Every year my children, who attend a California public school, hear about the contributions of Martin Luther King and Cesar Chavez. What's wrong with also learning about the contributions of, say, Harvey Milk?
If you think that replacing core subjects with these contributions will make your children more competitive in a world market, nothing. Unfortunately, it doesn't. Your children will be competing with highly educated and prepared Asians and Indians. The executives looking for educated and capable employees won't care at all about the contributions of Harvey Millk (which was nothing by the way).
So what you are saying is that we should cut out ALL social studies since they don't help in a "global market"? Guess that goes for the Arts too? What about sports programs? How do they help in a "global market"?

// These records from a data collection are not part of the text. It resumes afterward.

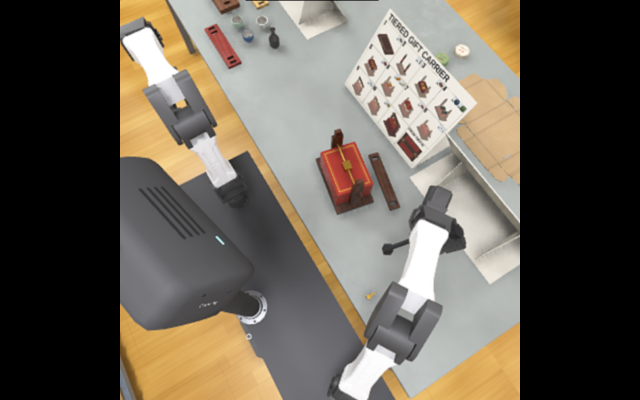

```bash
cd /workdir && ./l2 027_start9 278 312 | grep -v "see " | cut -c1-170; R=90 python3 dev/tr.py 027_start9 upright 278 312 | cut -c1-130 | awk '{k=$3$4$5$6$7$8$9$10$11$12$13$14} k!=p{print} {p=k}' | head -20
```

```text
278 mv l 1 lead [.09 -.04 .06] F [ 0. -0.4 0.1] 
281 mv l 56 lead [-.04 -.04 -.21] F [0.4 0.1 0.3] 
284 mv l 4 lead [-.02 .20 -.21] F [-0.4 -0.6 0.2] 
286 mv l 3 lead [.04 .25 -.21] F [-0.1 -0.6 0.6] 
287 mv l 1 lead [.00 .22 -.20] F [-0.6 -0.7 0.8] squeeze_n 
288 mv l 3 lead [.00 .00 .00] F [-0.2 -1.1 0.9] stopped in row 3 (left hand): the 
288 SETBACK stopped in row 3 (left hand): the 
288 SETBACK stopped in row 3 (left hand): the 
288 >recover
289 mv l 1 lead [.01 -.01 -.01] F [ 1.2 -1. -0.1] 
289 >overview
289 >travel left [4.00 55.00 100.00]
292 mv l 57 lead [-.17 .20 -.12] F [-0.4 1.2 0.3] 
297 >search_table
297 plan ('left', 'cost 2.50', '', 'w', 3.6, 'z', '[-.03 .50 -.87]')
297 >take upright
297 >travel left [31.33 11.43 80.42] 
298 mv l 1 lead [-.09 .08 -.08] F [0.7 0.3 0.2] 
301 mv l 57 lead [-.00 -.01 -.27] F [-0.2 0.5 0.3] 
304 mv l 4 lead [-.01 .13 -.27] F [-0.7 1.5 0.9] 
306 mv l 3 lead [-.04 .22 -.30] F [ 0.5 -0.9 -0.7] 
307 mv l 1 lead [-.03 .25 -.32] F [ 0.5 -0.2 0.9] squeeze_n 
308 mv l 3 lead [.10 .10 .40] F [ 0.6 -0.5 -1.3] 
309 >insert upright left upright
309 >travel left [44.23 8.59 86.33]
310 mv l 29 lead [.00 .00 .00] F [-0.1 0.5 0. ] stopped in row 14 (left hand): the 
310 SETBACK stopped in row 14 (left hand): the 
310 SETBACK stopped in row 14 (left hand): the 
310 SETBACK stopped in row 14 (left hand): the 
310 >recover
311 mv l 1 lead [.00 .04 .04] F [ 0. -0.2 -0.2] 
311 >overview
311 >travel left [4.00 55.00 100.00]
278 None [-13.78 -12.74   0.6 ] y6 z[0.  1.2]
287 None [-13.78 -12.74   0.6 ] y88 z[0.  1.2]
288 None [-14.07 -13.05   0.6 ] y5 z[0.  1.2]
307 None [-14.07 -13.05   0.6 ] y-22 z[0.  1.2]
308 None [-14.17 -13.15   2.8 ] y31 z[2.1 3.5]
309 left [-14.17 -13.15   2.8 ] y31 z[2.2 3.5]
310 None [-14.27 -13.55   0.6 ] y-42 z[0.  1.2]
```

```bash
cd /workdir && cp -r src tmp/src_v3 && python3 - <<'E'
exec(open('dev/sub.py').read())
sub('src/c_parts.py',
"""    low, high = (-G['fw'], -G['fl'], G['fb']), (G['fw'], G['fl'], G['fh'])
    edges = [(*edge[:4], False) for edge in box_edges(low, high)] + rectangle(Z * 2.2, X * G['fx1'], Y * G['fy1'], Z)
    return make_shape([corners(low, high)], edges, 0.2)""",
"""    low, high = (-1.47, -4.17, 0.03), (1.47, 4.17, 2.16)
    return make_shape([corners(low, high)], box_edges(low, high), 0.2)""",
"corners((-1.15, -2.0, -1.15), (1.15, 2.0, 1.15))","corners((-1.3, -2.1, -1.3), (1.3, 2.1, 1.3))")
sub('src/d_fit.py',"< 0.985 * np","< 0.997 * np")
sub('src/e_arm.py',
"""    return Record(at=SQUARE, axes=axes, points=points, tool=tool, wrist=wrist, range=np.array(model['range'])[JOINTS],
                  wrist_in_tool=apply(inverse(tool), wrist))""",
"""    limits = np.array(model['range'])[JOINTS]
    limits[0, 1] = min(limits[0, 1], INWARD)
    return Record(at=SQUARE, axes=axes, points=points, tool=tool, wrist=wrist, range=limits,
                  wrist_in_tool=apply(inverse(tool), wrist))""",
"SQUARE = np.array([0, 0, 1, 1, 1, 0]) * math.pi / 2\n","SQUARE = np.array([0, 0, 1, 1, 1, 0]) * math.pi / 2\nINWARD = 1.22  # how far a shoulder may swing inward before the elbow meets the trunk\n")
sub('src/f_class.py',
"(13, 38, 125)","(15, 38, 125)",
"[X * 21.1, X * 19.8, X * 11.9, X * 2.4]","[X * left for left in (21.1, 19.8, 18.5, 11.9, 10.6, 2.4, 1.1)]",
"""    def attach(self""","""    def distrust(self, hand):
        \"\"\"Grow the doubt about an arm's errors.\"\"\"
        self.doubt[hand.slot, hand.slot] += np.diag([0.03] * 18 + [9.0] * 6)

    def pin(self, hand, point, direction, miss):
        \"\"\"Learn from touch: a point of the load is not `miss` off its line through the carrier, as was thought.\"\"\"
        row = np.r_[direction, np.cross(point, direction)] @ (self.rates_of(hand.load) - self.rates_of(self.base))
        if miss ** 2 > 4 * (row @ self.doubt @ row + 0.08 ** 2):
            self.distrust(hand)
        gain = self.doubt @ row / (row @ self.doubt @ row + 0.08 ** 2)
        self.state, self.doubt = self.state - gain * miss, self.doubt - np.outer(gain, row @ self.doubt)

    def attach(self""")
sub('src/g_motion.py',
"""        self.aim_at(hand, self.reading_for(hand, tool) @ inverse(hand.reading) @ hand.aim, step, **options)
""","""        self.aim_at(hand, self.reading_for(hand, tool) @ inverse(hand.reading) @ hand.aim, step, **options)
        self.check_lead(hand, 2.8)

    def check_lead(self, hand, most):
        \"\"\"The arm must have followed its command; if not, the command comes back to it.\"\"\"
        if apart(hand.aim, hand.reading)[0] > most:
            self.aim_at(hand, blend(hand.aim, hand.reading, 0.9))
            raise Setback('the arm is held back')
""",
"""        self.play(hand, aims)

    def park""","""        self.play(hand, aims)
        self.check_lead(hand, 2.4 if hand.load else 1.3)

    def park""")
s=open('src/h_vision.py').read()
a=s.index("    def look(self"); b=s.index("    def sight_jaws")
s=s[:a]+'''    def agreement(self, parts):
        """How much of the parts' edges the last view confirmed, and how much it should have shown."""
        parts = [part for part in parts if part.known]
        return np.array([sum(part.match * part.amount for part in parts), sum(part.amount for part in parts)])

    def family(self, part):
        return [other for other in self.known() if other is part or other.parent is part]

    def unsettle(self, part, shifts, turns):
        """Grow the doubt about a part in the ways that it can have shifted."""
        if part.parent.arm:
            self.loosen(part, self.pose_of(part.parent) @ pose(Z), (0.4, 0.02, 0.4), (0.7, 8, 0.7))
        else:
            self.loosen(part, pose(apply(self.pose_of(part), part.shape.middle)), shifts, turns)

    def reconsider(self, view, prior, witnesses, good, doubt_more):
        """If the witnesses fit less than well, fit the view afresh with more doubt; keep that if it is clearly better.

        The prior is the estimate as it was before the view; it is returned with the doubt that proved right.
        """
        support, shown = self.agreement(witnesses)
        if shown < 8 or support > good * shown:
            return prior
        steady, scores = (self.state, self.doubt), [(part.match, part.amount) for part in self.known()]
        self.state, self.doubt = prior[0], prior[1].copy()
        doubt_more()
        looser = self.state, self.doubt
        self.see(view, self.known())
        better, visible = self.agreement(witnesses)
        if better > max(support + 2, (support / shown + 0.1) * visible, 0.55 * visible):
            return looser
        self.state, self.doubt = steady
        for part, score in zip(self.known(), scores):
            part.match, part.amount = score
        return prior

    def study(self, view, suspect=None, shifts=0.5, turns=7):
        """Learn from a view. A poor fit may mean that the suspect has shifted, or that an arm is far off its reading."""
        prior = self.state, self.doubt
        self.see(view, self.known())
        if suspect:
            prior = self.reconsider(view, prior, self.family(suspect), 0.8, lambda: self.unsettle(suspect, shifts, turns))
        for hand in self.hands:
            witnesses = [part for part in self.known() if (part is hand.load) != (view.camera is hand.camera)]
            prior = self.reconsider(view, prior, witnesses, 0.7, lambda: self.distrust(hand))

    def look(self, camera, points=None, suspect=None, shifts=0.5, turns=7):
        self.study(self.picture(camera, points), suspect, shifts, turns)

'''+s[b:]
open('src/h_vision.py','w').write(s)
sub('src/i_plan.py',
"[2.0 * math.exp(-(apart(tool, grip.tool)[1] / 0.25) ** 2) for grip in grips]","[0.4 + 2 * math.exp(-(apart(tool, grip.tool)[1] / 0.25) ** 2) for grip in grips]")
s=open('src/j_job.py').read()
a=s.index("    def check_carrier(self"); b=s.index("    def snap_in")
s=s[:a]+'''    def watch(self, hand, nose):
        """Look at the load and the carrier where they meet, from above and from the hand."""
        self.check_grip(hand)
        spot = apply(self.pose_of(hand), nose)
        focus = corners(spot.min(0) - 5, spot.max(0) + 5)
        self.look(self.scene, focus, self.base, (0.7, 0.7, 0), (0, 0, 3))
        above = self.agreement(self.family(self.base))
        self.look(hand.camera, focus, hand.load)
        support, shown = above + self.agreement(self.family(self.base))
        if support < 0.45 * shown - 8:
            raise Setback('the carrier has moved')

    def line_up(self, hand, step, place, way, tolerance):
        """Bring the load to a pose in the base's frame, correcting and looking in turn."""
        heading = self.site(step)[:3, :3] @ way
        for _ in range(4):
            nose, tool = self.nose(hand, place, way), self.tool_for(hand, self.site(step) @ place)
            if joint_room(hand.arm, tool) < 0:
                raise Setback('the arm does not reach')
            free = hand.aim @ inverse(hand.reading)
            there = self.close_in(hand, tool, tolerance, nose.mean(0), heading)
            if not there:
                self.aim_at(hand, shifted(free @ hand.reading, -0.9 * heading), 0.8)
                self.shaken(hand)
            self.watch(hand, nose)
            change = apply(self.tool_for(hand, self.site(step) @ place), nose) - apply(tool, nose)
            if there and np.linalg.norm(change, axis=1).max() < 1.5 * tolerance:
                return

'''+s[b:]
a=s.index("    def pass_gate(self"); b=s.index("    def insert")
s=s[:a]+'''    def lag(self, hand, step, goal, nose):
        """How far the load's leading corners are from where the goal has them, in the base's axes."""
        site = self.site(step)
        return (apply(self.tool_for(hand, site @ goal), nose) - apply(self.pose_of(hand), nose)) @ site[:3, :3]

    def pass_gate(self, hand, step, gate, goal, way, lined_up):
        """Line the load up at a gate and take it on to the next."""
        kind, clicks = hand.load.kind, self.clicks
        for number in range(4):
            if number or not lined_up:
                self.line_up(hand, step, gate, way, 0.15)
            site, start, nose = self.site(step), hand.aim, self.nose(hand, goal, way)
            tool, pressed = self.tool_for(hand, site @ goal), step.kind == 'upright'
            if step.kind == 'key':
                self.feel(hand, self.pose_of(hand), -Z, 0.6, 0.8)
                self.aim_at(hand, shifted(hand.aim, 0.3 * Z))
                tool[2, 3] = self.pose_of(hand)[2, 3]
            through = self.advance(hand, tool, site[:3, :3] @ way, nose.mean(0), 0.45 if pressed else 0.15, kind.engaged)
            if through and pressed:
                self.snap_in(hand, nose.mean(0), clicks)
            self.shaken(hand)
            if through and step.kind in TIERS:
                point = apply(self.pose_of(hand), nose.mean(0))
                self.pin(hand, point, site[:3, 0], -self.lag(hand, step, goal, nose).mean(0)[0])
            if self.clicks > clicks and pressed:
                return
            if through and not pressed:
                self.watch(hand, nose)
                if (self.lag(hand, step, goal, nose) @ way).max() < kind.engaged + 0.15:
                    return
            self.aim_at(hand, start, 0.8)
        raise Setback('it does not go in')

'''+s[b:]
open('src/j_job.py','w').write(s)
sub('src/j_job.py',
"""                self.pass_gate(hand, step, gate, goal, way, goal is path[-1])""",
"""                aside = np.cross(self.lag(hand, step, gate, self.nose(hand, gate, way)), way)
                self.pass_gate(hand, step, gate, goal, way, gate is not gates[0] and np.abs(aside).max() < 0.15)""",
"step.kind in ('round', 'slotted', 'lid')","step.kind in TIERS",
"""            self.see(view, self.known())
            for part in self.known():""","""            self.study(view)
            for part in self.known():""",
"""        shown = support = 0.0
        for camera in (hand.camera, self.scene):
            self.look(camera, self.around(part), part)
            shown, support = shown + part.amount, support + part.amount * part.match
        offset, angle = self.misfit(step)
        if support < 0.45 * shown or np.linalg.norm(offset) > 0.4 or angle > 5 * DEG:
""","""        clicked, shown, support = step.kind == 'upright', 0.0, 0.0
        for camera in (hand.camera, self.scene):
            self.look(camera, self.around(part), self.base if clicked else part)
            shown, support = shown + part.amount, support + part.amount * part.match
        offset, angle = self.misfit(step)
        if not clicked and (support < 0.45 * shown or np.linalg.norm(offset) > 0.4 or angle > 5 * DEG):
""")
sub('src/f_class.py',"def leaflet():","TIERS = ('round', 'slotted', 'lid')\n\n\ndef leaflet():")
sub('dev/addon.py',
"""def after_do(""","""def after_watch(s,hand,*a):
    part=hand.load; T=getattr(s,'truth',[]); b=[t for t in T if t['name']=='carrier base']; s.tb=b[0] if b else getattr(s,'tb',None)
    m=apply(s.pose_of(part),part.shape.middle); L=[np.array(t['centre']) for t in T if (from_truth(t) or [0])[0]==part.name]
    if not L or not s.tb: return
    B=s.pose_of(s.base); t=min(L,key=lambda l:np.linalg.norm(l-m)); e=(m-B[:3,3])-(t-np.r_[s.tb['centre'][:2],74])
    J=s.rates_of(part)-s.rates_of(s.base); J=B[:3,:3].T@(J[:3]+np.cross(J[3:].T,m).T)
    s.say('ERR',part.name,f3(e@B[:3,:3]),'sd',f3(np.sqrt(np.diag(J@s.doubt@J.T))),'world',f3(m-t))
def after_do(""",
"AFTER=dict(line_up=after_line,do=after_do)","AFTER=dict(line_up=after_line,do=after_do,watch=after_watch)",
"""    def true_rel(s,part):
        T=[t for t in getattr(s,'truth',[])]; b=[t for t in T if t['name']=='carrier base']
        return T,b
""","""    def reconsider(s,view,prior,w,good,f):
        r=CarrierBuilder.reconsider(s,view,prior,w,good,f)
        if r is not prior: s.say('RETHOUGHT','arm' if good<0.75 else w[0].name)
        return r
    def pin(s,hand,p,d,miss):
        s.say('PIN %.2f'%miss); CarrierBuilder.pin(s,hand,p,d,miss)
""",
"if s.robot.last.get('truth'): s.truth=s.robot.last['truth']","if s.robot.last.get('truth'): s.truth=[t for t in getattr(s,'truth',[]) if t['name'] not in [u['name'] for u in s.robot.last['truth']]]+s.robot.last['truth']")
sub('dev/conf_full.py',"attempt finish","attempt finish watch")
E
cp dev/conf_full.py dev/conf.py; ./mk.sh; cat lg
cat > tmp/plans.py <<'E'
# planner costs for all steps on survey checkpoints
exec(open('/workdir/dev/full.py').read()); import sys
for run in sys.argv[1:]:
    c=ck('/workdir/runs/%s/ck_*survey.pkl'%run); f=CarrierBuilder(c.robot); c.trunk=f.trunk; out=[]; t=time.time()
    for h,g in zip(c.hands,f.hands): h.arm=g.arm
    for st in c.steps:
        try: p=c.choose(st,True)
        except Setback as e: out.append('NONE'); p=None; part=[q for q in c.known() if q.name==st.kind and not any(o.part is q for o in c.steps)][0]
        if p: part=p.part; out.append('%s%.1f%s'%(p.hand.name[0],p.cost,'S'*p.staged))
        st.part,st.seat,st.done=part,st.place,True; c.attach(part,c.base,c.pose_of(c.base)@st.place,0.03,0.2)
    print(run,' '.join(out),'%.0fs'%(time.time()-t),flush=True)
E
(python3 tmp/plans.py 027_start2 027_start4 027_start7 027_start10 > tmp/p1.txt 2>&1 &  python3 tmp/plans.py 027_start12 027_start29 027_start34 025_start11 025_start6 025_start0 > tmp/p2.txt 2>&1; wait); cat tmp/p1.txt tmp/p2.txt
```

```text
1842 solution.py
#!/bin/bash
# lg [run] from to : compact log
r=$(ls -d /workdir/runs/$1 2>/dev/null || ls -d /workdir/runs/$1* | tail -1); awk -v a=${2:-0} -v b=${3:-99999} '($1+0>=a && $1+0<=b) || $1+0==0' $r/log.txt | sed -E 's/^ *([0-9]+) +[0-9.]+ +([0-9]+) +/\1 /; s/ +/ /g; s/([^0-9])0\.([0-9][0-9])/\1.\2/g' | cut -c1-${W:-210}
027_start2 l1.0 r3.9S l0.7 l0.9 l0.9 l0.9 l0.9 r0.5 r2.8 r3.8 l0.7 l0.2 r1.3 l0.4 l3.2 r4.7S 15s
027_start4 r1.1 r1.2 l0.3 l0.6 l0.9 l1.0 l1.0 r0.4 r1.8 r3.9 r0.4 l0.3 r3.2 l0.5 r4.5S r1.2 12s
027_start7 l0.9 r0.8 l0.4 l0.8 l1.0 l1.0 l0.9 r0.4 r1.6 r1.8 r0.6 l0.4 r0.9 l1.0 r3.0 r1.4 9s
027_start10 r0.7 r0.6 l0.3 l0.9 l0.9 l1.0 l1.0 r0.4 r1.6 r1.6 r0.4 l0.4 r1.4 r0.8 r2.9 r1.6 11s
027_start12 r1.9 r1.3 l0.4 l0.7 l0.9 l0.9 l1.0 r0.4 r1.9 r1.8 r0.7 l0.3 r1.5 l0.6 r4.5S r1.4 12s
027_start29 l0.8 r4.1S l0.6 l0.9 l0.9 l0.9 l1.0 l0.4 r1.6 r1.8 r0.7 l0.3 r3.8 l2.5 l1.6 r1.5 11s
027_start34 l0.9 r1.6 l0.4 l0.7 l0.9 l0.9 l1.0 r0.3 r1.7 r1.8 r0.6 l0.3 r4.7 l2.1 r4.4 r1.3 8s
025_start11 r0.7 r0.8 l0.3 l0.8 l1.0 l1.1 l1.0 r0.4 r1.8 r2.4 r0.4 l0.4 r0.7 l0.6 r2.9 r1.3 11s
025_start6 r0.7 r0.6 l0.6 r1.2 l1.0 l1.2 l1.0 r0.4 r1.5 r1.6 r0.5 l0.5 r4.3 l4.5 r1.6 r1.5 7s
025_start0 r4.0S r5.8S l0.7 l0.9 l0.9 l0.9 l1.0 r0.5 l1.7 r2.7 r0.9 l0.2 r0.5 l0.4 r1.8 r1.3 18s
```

Tell me about the Japanese school curriculum. Do they exclude the arts and social studies? How about in places that are tops in education like Finland? Do they exclude anything that doesn't help them in the "global market"?
The area that I lived in was pretty much ethnically Chinese. A model closely followed by the Japanese. The children go to public school, some go to private school. After school, at 3pm, they go to Chinese school where they receive the education they don't get in public school. After Chinese school, which ends at 6, there is fine arts instruction. I was in art school with plenty of Chinese kids in my class starting at 6 years old. On other nights, the students attended music and/or dance classes. "School" ended at 8 or 9 pm. Then it was time for homework. The entirety of these educational programs is overseen by Chinese Tiger Moms who consider the education of their children their primary occupation whether Mom is a waitress or a surgeon. Sports is an elective, and only if the child shows a propensity. Sports with the changes in sports which minimize winning is not emphasized. Attending public school is a requirement of the law. Those who cannot afford private school, can afford supplemental school. Those that cannot afford supplemental school do it themselves.
When you eliminate the social programs, the sex education programs with grades handed out for how well a child can put a condom on a banana, you would be surpirsed at how much time there is for art, music and sports. After all there was no problem whatsoever in the past about accommodating these subjects.
Like it or not, your children are disadvantaged by the lack of education they are getting. Since you, as a parent, won't demand that the schools do their job of educating, it is incumbent on you to take steps to see to it yourself. If you persist in believing that teaching these asinine social programs has a value in a global marketplace, nothing is going to help you. You may wish they had a value, you may want it, but factually, no one looking for an engineer is going to hire someone because they know about MLK but can't do advanced calculus. Which is something taught in Chinese schools by age 12.
It's really ironic, but private and supplemental schools do not have the same problem with bullying and intimidation that our public schools have. They have NO problem. The students are so challenged, with the expectation of excellence so high, they don't have time to engage in nonsense like a gay/straight alliance to make gays feel good about themselves. They are busy, they have better things to do. The nonsense is confined to Americans and other students who don't pursue quality.